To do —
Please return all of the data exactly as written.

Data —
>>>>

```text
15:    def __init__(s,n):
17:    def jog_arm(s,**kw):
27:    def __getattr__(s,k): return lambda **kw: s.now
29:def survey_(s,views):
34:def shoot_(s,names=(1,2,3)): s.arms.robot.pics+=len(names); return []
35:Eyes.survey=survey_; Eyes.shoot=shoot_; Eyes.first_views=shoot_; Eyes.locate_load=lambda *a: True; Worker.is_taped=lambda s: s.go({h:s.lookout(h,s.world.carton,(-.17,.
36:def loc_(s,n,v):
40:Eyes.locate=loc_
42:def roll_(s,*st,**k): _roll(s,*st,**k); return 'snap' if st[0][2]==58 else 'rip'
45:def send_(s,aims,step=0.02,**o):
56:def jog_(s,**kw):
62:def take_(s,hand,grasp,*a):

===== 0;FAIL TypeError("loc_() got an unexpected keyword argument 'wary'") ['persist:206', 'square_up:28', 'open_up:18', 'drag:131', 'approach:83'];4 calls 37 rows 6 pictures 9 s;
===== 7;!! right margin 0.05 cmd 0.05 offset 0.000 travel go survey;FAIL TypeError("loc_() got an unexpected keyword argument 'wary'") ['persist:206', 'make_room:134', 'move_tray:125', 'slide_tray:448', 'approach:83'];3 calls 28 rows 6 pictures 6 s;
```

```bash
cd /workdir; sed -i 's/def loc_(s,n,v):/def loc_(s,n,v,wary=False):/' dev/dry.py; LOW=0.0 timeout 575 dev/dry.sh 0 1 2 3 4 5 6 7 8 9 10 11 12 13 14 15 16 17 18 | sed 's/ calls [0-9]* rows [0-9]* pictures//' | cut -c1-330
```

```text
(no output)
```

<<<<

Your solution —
```text
15:    def __init__(s,n):
17:    def jog_arm(s,**kw):
27:    def __getattr__(s,k): return lambda **kw: s.now
29:def survey_(s,views):
34:def shoot_(s,names=(1,2,3)): s.arms.robot.pics+=len(names); return []
35:Eyes.survey=survey_; Eyes.shoot=shoot_; Eyes.first_views=shoot_; Eyes.locate_load=lambda *a: True; Worker.is_taped=lambda s: s.go({h:s.lookout(h,s.world.carton,(-.17,.
36:def loc_(s,n,v):
40:Eyes.locate=loc_
42:def roll_(s,*st,**k): _roll(s,*st,**k); return 'snap' if st[0][2]==58 else 'rip'
45:def send_(s,aims,step=0.02,**o):
56:def jog_(s,**kw):
62:def take_(s,hand,grasp,*a):

===== 0;FAIL TypeError("loc_() got an unexpected keyword argument 'wary'") ['persist:206', 'square_up:28', 'open_up:18', 'drag:131', 'approach:83'];4 calls 37 rows 6 pictures 9 s;
===== 7;!! right margin 0.05 cmd 0.05 offset 0.000 travel go survey;FAIL TypeError("loc_() got an unexpected keyword argument 'wary'") ['persist:206', 'make_room:134', 'move_tray:125', 'slide_tray:448', 'approach:83'];3 calls 28 rows 6 pictures 6 s;
```

```bash
cd /workdir; sed -i 's/def loc_(s,n,v):/def loc_(s,n,v,wary=False):/' dev/dry.py; LOW=0.0 timeout 575 dev/dry.sh 0 1 2 3 4 5 6 7 8 9 10 11 12 13 14 15 16 17 18 | sed 's/ calls [0-9]* rows [0-9]* pictures//' | cut -c1-330
```

```text
(no output)
```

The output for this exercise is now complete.